Supreme award for London’s Churchill Gardens Estate heads list of 38 winners announced last night.
A 1960s london estate has won a supreme Civic Trust award as the best of the 1025 projects that have won awards in the past four decades. The estate, Churchill Gardens in London’s Pimlico, was granted the distinction to celebrate the 40th anniversary of Civic Trust awards.

In addition, the trust announced the largest number of architecture and environmental design winners for almost 30 years. A total of 38 awards were announced last night in the Neptune Court of the National Maritime Museum in Greenwich, itself one of this year’s winners.

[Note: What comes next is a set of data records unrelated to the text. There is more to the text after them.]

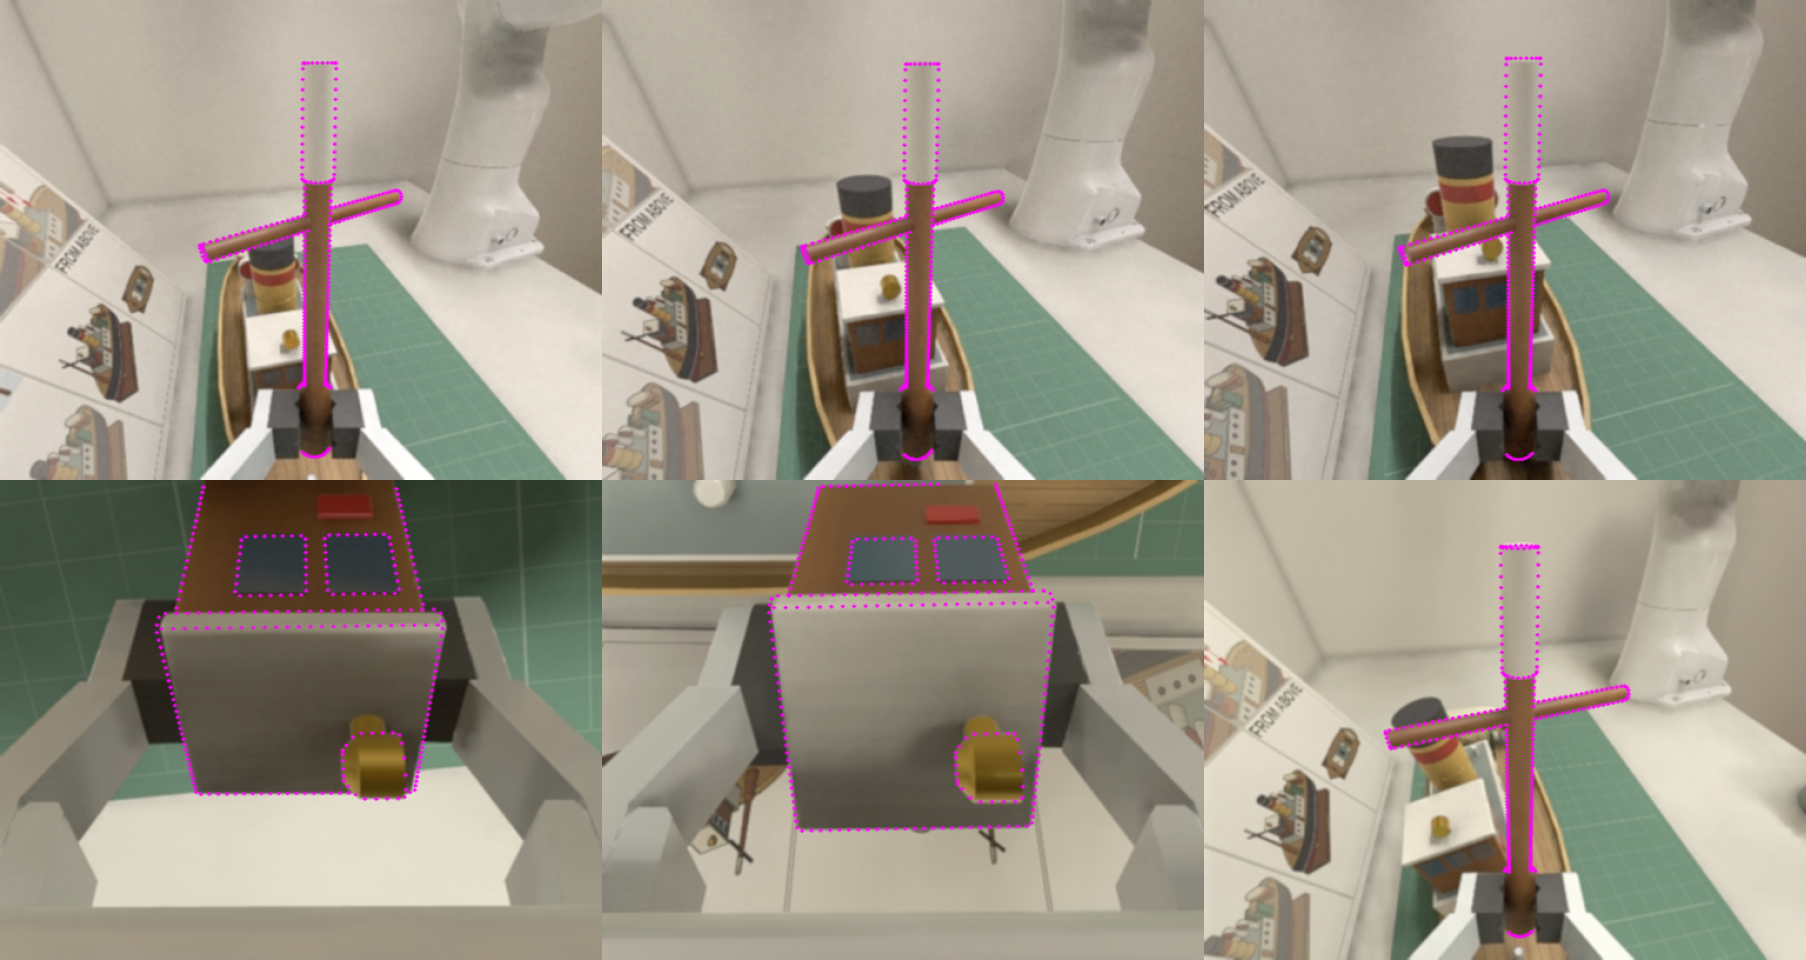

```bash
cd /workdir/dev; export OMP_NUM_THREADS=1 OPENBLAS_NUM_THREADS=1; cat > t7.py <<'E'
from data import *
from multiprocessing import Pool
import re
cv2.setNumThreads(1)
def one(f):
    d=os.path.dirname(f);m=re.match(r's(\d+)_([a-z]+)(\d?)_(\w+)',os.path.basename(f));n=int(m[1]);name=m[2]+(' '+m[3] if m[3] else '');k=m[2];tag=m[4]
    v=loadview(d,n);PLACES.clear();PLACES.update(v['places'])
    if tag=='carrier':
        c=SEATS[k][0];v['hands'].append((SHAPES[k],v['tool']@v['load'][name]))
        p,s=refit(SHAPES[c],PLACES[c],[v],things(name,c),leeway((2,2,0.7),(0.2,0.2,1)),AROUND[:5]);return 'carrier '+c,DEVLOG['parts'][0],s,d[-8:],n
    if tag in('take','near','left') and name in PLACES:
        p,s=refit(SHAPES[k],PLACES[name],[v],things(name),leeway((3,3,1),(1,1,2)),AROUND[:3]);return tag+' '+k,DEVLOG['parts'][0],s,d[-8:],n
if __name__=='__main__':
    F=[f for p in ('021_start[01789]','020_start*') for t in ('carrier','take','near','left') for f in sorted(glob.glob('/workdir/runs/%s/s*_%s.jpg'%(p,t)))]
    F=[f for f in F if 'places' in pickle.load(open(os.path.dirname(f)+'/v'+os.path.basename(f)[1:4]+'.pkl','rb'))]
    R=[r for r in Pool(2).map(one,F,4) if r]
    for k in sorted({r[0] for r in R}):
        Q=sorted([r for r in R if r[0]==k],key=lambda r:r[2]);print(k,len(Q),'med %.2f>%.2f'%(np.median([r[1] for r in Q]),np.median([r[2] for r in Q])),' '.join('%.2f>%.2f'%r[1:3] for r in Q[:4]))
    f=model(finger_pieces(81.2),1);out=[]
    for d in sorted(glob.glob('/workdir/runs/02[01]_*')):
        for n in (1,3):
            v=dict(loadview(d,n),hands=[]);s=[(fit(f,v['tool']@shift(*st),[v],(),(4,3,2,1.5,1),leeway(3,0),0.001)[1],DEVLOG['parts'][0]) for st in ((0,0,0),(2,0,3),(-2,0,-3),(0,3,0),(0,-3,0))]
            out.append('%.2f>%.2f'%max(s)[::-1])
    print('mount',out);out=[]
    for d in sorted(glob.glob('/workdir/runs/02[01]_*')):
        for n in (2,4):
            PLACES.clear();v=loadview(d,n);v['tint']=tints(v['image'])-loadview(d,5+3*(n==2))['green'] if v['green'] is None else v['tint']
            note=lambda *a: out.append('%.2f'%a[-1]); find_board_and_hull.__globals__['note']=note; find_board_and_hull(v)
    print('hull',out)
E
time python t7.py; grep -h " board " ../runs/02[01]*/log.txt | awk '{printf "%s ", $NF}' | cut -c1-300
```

Civic Trust awards manager Julia Thrift said:“The last time we gave 38 awards was in 1971. The fact that our judges felt able to give 38 this year is a clear indication of a renaissance in British architecture.”

The fact that our judges gave 38 awards is a clear indication of a renaissance

Julia Thrift, Awards Manager

Churchill Gardens has been widely acclaimed as one of the greatest products of an open design competition for public housing. The competition to design the estate was launched by the former London County Council in 1946 and the scheme was intended to be a model for post-war housing development. It was won by young architectural graduates Philip Powell and Hidalgo Moya, whose design featured eight-storey slabs running at right angles to the River Thames.

Lottery-funded attractions feature prominently among this year’s winners. They include the BFI London Imax Cinema designed by Avery Associates, Anthony Gormley’s Angel of the North in Gateshead, the Ikon Gallery in Birmingham by Levitt Bernstein Associates, and Michael Hopkins and Partners’ Dynamic Earth in Edinburgh.